Overly Prescriptive Concept Requirements
There is a balance to strike between guiding bidders toward an appropriate concept and leaving room for creativity. An RFP that dictates every detail of the menu or store layout may discourage innovative proposals. Instead, define the outcomes you want (a family-friendly dining experience, a locally-sourced menu, a maritime-themed retail concept) and let bidders propose how they will achieve them.
Insufficient Lead Time
Public sector lease RFPs often involve complex business plans, financial projections, and architectural renderings. Giving bidders only two or three weeks to respond is a recipe for thin, underdeveloped proposals. A minimum of four to six weeks — and ideally longer for complex projects — gives serious operators the time they need to submit competitive proposals.
Neglecting the Transition Plan
The RFP should address not just the selection of a new operator, but also the transition from the current state of the space to the new operation. This includes build-out timelines, permit requirements, and any agency support available to the incoming tenant. A clear transition plan reduces uncertainty for bidders and helps ensure a smooth opening.

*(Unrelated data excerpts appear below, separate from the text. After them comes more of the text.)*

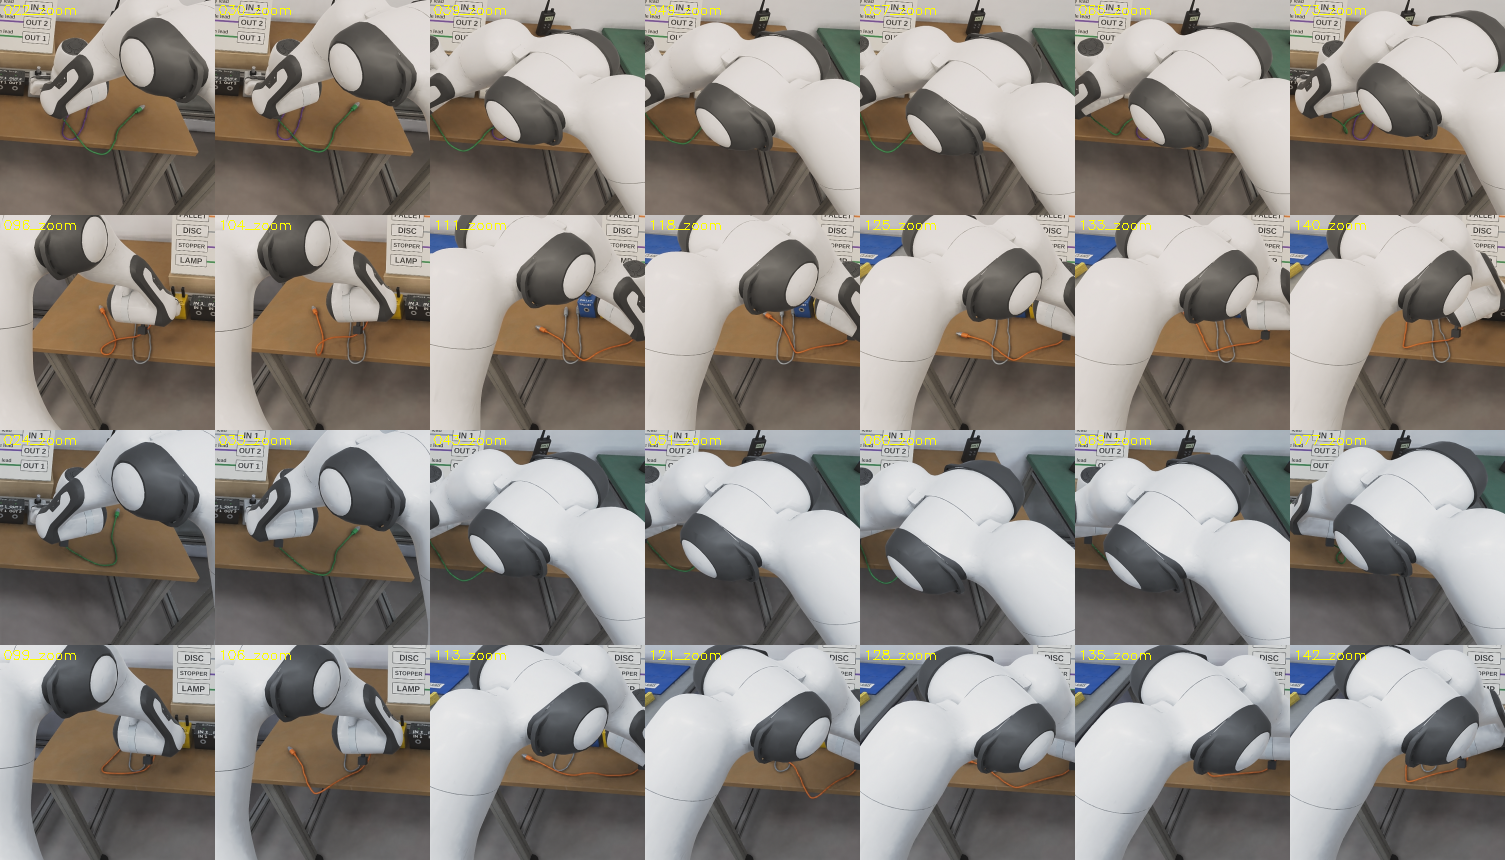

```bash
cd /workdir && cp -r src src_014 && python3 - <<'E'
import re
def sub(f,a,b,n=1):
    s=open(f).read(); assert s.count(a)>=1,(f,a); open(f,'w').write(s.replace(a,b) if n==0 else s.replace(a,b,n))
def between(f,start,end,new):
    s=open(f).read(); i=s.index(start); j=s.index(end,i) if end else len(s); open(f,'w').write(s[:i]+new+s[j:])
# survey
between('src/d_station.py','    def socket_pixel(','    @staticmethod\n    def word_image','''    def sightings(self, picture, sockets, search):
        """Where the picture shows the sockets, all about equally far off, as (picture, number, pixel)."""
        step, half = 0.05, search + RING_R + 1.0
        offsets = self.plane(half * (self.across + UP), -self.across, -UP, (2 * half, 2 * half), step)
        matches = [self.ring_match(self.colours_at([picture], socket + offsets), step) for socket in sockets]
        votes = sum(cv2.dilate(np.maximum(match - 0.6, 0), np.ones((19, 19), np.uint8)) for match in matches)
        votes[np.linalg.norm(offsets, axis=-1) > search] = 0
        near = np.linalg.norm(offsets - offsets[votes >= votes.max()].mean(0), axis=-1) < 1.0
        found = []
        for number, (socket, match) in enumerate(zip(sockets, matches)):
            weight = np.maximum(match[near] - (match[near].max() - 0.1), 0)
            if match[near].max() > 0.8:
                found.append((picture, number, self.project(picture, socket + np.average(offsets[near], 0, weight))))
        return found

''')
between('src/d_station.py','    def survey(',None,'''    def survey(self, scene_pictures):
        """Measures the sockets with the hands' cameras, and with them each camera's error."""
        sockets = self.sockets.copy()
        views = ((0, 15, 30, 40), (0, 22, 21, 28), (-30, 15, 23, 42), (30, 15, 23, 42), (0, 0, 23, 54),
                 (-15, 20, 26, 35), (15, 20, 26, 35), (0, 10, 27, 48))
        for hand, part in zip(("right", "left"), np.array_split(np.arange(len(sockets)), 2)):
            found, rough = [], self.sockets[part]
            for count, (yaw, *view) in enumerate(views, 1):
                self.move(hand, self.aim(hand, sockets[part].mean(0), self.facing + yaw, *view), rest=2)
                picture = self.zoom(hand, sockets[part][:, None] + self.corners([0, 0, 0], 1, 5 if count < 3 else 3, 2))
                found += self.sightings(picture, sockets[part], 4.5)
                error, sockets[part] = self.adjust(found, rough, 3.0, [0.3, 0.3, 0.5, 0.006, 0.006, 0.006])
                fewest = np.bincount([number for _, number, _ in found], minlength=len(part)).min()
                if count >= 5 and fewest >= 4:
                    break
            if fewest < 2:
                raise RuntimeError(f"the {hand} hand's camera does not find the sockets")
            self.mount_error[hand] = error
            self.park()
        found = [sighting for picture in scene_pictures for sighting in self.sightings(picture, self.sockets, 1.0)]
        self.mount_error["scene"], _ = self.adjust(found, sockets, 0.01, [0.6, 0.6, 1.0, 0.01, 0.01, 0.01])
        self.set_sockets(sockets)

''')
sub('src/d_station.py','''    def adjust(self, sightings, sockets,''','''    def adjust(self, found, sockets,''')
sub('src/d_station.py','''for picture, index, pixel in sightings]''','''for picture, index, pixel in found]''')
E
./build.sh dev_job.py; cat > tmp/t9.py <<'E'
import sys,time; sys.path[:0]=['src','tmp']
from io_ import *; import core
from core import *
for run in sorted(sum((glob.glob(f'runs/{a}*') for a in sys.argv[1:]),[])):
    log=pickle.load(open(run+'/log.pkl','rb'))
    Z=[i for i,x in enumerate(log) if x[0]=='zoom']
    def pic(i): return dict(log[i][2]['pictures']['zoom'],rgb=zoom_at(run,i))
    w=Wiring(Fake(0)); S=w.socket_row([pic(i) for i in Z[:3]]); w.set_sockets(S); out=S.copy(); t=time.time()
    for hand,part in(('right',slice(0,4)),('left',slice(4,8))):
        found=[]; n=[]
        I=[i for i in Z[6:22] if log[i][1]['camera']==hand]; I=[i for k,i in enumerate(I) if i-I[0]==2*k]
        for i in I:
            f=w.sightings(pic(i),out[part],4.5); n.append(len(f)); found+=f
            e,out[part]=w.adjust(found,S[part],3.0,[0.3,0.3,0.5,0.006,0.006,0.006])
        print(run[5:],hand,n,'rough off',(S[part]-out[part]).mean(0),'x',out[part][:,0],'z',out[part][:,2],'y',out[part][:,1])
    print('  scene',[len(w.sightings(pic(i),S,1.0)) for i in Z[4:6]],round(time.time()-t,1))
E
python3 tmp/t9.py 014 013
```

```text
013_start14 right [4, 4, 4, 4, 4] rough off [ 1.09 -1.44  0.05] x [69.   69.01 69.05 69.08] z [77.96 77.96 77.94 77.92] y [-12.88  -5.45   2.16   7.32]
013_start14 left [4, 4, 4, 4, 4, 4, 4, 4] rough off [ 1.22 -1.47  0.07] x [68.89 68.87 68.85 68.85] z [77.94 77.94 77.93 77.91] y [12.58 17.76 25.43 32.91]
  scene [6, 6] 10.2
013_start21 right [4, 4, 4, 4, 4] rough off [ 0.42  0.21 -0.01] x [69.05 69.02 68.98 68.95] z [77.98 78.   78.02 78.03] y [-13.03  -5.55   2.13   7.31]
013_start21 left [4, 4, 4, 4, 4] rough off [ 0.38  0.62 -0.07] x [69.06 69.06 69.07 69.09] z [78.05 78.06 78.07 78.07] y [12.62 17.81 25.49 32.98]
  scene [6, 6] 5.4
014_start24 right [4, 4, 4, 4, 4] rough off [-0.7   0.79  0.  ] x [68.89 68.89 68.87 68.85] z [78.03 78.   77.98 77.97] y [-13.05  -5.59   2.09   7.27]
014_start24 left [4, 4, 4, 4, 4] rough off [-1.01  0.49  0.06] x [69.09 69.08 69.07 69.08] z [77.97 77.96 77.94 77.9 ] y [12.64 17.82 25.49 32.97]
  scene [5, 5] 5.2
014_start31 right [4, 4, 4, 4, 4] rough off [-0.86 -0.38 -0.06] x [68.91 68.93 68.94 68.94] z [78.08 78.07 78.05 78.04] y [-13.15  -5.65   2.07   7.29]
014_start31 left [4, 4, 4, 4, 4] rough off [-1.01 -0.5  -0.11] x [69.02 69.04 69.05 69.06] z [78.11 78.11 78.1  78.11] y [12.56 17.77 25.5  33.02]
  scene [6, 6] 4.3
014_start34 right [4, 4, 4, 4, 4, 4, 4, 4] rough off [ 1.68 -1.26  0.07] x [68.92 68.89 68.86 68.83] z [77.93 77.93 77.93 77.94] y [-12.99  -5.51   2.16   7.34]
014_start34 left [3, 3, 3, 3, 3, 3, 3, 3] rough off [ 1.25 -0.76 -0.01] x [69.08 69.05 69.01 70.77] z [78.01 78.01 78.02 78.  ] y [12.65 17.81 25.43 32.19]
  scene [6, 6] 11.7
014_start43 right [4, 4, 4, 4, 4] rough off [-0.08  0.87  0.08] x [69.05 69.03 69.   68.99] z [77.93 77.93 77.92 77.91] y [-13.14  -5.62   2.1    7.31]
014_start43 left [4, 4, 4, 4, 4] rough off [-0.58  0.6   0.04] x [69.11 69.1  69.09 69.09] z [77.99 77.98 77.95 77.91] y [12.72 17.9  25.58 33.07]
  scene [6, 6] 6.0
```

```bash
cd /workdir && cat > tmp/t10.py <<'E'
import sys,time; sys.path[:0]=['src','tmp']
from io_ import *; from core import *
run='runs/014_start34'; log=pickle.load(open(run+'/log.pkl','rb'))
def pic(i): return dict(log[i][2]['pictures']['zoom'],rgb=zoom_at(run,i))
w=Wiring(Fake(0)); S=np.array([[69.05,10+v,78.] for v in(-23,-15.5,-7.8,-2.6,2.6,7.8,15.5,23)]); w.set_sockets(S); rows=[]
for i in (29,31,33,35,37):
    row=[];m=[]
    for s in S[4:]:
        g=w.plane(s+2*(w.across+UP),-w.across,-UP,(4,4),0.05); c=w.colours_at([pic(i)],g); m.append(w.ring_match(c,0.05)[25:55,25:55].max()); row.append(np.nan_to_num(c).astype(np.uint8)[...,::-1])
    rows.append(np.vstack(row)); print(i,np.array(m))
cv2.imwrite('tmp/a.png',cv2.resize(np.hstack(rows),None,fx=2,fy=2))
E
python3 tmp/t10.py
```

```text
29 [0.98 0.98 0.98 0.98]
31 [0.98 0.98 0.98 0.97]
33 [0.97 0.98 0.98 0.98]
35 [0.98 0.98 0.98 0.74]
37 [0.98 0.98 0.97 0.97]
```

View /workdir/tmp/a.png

Leveraging Technology in the RFP Process
Drafting a comprehensive, well-structured RFP is genuinely difficult work. It requires balancing legal requirements, community expectations, financial considerations, and operational realities — often under time pressure and with limited staff resources.
This is where technology can make a meaningful difference. Tools like CreateYourRFP are designed to help procurement professionals and public agencies build structured, professional RFP documents more efficiently. By guiding users through the key components of an RFP — from background and scope to evaluation criteria and submission requirements — such tools can help ensure that nothing important is overlooked and that the final document meets the standards expected in competitive public procurement.
For smaller agencies or teams that may not have dedicated procurement staff with deep experience in lease RFPs, an AI-powered RFP generator can serve as a valuable starting point, providing a framework that can then be customized to reflect the specific needs and context of the project.
Of course, technology is a tool, not a substitute for judgment. The nuanced decisions about evaluation criteria, community engagement strategy, and lease terms still require human expertise and local knowledge. But having a well-structured document as a foundation frees up that expertise to focus on the decisions that matter most.
What Comes Next for San Mateo — and What It Means for You
When the San Mateo Harbor Commissioners bring the restaurant and retail lease RFP back as a future agenda item, the real work will begin. The public will have the opportunity to weigh in, prospective bidders will begin assessing the opportunity, and the agency will need to manage a competitive procurement process that is both rigorous and transparent.
For procurement professionals watching from the sidelines, the situation is a useful reminder that even routine lease RFPs carry significant stakes. Get the document right, and you attract strong operators who will serve the community well for years to come. Get it wrong — through vague requirements, inadequate engagement, or a process that appears unfair — and you risk legal challenges, community backlash, and a missed opportunity to make the most of a valuable public asset.
The principles at play in San Mateo are universal. Whether you are drafting an RFP for a harborside restaurant, a retail kiosk in a transit hub, or a food service concession in a public park, the fundamentals remain the same: be clear, be transparent, engage your stakeholders, and give qualified bidders the information and time they need to submit their best proposals.
Do that, and the procurement process becomes not just a legal formality, but a genuine opportunity to shape the future of a community space.